Berdasarkan hasil Tim Kajian, pemerintah bakal melakukan revisi terbatas pada UU No.19 tahun 2016 tentang Perubahan UU No.11 Tahun 2008 tentang Informasi dan Transaksi Elektronik (UU ITE). Ada sebanyak empat pasal yang dipastikan bakal dilakukan revisi secara terbatas. Tapi, perlu dilihat pula sejumlah pasal lain yang masih berpotensi menimbulkan ketidakjelasan atau multitafsir dalam penerapannya, sehingga revisi UU ITE ini mesti dilakukan secara komprehensif.
Dosen Hukum Pidana Fakultas Hukum Universitas Al Azhar Indonesia (UAI) Suparji Ahmad menilai revisi UU 19/2016 menjadi keharusan di tengah banyaknya kriminalisasi terhadap masyarakat yang mengkritik. Kepastian merevisi sebagai usul inisiatif pemerintah perlu didukung yang diharapkan dapat mengatasi masalah dan mencegah over kriminalisasi, multitafsir, serta ketidakjelasan dalam UU ITE yang berlaku saat ini.
Untuk itu, Suparji berharap pembentuk UU agar tak hanya fokus pada empat pasal yang bakal direvisi, seperti Pasal 27, 28, 29, dan Pasal 45C UU ITE. Sebab, dia melihat masih terdapat banyak frasa, kata dalam pasal-pasal UU ITE yang cenderung berpotensi menimbukan multitafsir dan ketidakjelasan dalam penerapannya.
“Misalnya yang pertama tafsir tentang frasa ‘tanpa hak’. Implementasi frasa tersebut belum ada kepastian hukum. Ketika ‘tanpa hak’ sebagai perbuatan melawan hukum, tafsir melawan hukum formil atau materil? Ini perlu ada kejelasan,” ujarnya melalui keterangan tertulisnya kepada Hukumonline, Rabu (9/6/2021). (Baca Juga: Hasil Tim Kajian: Pemerintah Bakal Revisi 4 Pasal dalam UU ITE)
Dia menilai dalam revisi perlu pula memperjelas tafsir tentang “membuat dapat diaksesnya informasi eletronik dan/atau dokumen eletronik” dalam Pasal 27 ayat (3) UU ITE. Menurutnya, rumusan norma dalam Pasal 27 ayat (3) masih terbilang amat luas dan bias. Itu sebab menjadi keharusan memperjelas tafsir frasa tersebut.
Demikian pula tafsir kata “menimbulkan” yang dalam rumusan pasal semestinya dipertegas sebagai delik formil atau materil, serta bagaimana konstruksinya. Selanjutnya berkaitan dengan alat bukti eletronik pun masih terjadi multitafsir implementasinya. Ketentuan Pasal 6 pun kerap terjadi perbedaan penafsiran. Misalnya, terkait rumusan “dapat diakses”, “ditampilkan”.
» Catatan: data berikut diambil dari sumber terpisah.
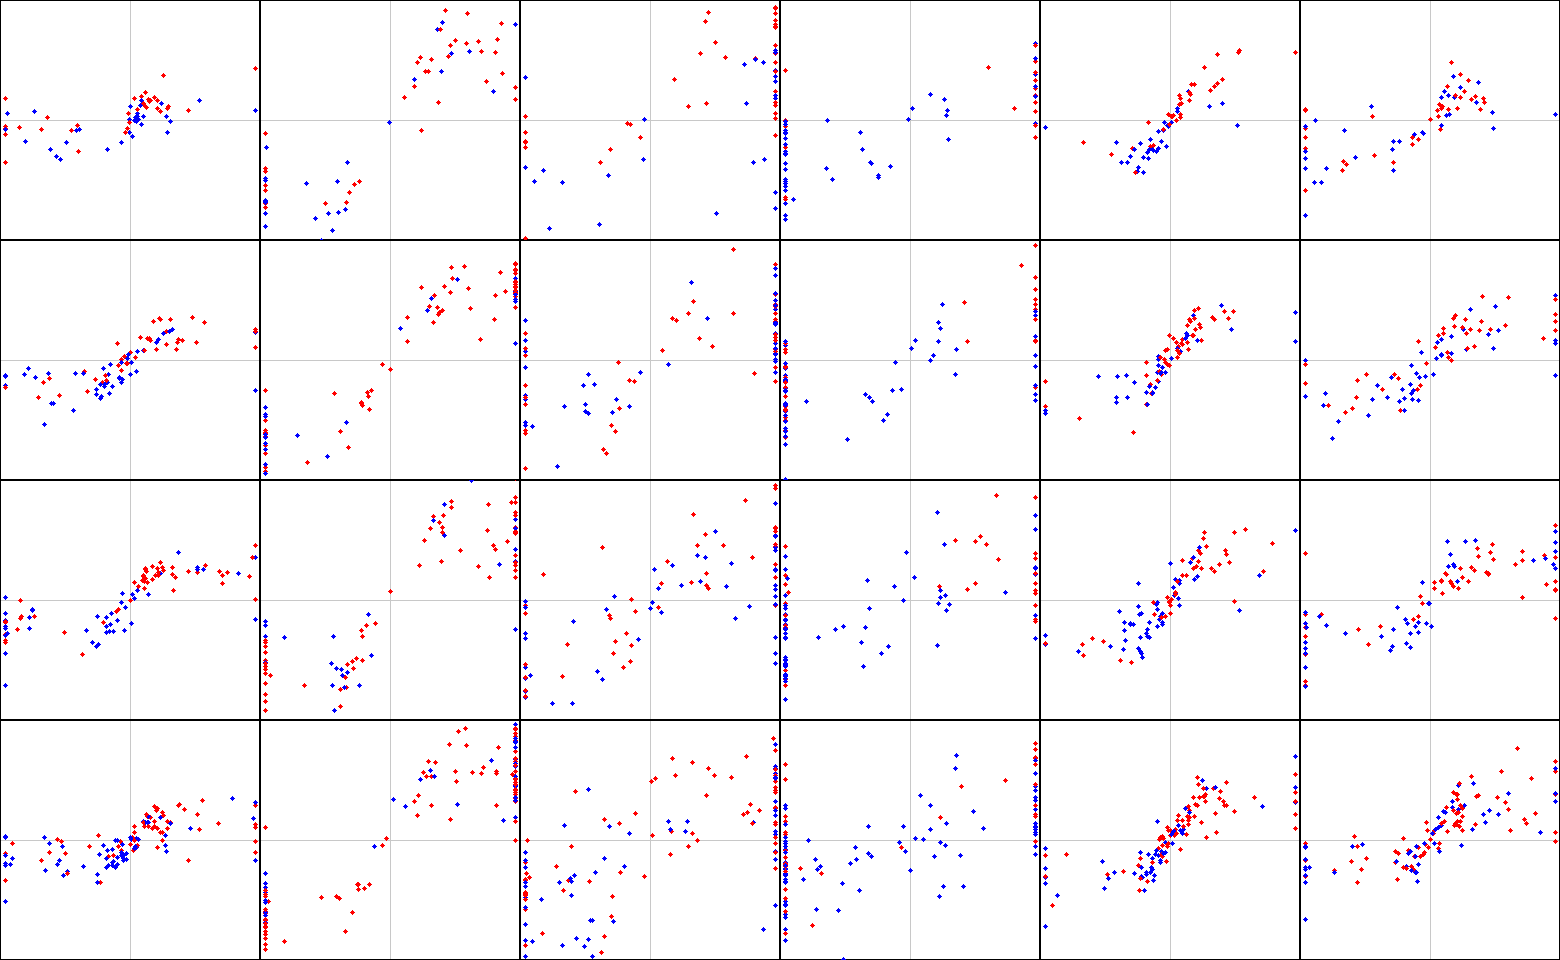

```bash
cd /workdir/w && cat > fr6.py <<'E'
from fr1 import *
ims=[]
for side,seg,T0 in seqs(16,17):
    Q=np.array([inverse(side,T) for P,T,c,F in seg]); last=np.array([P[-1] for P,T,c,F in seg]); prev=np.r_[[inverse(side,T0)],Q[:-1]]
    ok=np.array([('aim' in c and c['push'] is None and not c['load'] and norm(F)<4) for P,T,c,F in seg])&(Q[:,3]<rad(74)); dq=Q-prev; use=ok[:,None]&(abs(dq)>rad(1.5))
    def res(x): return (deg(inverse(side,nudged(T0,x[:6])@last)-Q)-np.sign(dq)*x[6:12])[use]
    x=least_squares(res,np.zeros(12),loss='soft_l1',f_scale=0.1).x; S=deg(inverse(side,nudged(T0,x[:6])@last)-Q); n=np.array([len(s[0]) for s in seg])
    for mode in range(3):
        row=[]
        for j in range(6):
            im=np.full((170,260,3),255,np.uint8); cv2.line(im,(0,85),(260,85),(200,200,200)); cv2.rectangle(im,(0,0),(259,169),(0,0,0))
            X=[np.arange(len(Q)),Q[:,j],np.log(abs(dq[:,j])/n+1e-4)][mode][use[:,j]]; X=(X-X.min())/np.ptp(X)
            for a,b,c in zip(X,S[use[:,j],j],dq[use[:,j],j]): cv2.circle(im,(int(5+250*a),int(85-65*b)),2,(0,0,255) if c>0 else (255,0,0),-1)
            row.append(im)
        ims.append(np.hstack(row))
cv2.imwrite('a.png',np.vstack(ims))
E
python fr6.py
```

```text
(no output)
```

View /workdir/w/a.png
“Ini menjadi penting karena berpengaruh pada teknis pembuktian saat penyidikan dan persidangan,” ujarnya.
Untuk itu, dia menyarankan dalam rangka menghasilkan UU ITE yang komprehensif, pembentuk UU perlu mencermati semua ketentuan yang memang perlu direvisi sesuai landasan filosofis, sosiologis dan yuridis. Terpenting, revisi UU ITE tidak boleh kontradiktif atau menghalangi/membatasi hak kebebasan berekspresi masyarakat melalui ruang digital.
“Revisi ini juga perlu melibatkan akademisi baik ahli pidana maupun ahli bahasa agar menghindari frasa yang multitafsir dan tidak disalahgunakan. DPR segera menyambut usulan pemerintah ini agar segera melakukan pembahasan secara bersama-sama,” ujarnya.
Memperbaharui seluruh materi
Terpisah, Direktur Eksekutif Lembaga Studi dan Advokasi Masyarakat (Elsam) Wahyudi Djafar menilai kebutuhan revisi UU ITE menjadi momentum memperbaharui seluruh materi UU ITE dengan beberapa alasan. Pertama, perbaikan sejumlah ketentuan pidana, khususnya Pasal 27, Pasal 28, dan Pasal 29 UU ITE yang sebenarnya masuk kualifikasi cyber-enabled crime atau kejahatan konvensional yang diekstensifikasi menggunakan komputer.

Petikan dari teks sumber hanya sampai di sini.